Also when the connector assembly 204 is fully mated to the header 272, the ground shield 231 of the connector assembly 204 is placed in electrical engagement with the ground shield 289 positioned in shielding portion 279 of opening 278. Tines 291 engage the ground shield and resiliently deform to accommodate any dimensional variation. The tines 291 also having a wiping action on the ground shield 231 as mating occurs, thereby ensuring that a positive electrical connection will be made between the ground shield 231 and the ground shield 289
As is best shown in
While the invention has been described with reference to a preferred embodiment, it will be understood by those skilled in the art that various changes may be made and equivalents may be substituted for elements thereof without departing from the scope of the invention. In addition, many modifications may be made to adapt a particular situation or material to the teachings of the invention without departing from the essential scope thereof.

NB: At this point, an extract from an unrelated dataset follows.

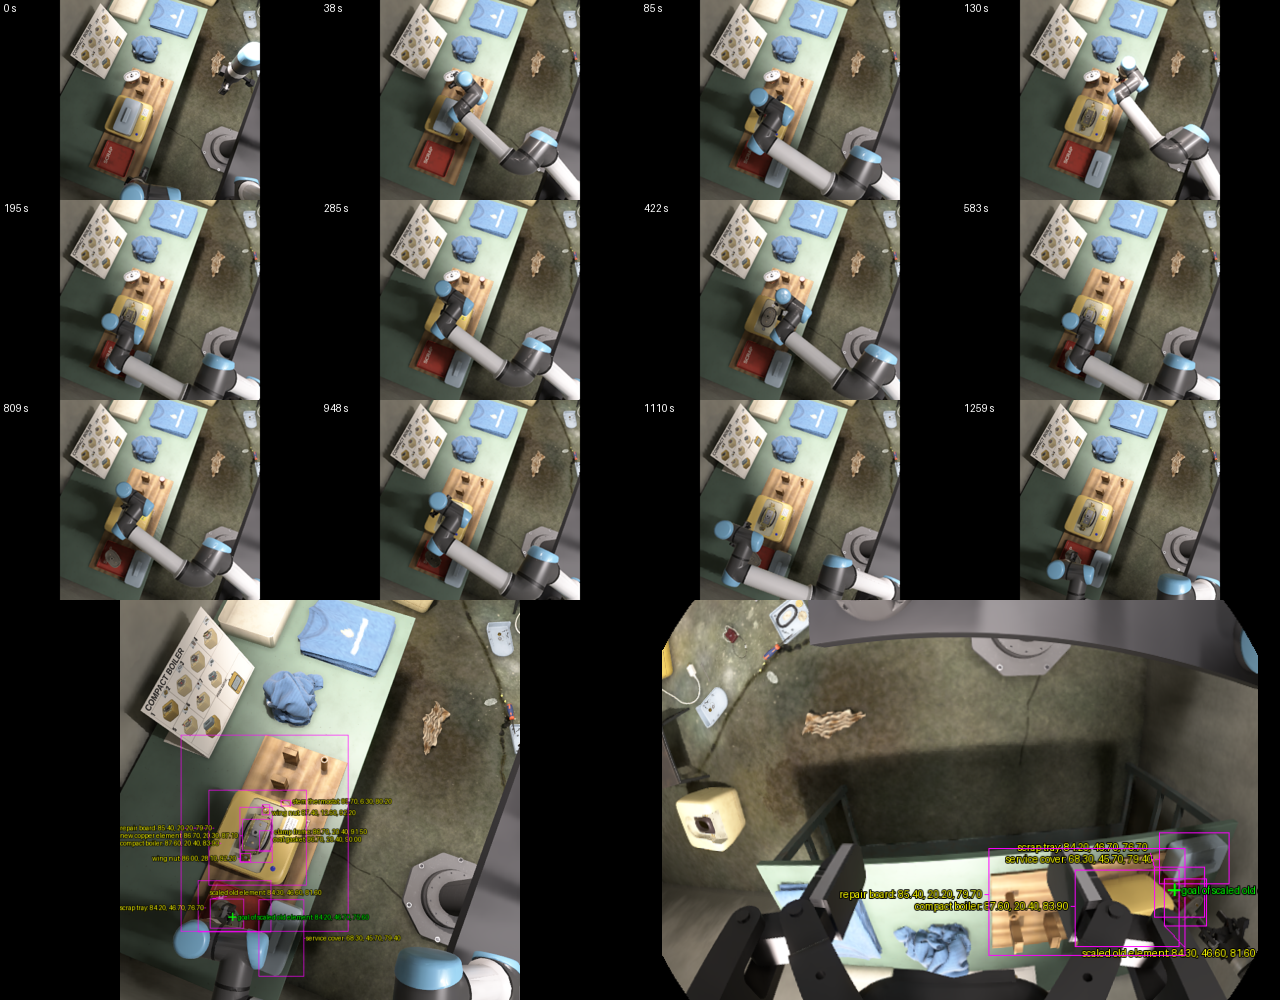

Therefore, it is intended that the invention not be limited to the particular embodiment disclosed as the best mode contemplated for carrying out this invention, but that the invention will include all embodiments falling within the scope of the appended claims.
Claims
1. A sealed ribbon cable assembly comprising:
- a contact receiving housing having a header mating surface and a ribbon cable mating surface the contact receiving housing having contacts which extend away from the header mating surface;
- a ribbon cable positioned proximate the ribbon cable mating surface, the ribbon cable being terminated to the contacts to provide an electrical connection therebetween;
- a molded housing which receives the contact receiving housing therein, the molded housing having a header mating end and a housing receiving end through which the contact receiving housing is secured;
- a cover overmolded over a portion of the ribbon cable and a portion of the molded housing after the contact receiving housing has been secured therein, the cover being one continuous member which provides a sealed connection between the contact receiving housing, the molded housing and the ribbon cable to prevent contaminants from effecting the electrical connection between the contacts and the ribbon cable.
2. The ribbon cable assembly as recited in claim 1 wherein the overmolded cover has an integral housing sealing portion that covers the ribbon cable receiving end.
3. The ribbon cable assembly as recited in claim 2 wherein a header sealing portion is integral to and extends from the housing sealing portion in a direction toward the header mating end of the molded housing, the header sealing portion configured to cooperate with an opening in a mating header to provide a seal therebetween.
4. The ribbon cable assembly as recited in claim 3 wherein at least one rib is molded on the header sealing portion, the at least one rib accommodates manufacturing tolerances to insure that a seal will be provided between the header sealing portion and the opening in the mating header.
5. The ribbon cable assembly as recited in claim 2 wherein a cable sealing portion is integral to and extends from the housing sealing portion in a direction away from the header mating end, the cable sealing portion cooperates with the ribbon cable to form a seal around the ribbon cable and to provide strain relief, providing additional protection to the ribbon cable.
6. The ribbon cable assembly as recited in claim 1 wherein the overmolded cover is made from thermoplastic having the appropriate strength and resilient characteristics.
7. The ribbon cable assembly as recited in claim 1 wherein latch arms extend from the molded housing through the overmolded cover, the latch arms cooperate with a mating header to maintain the ribbon cable assembly and the mating header in a mated position.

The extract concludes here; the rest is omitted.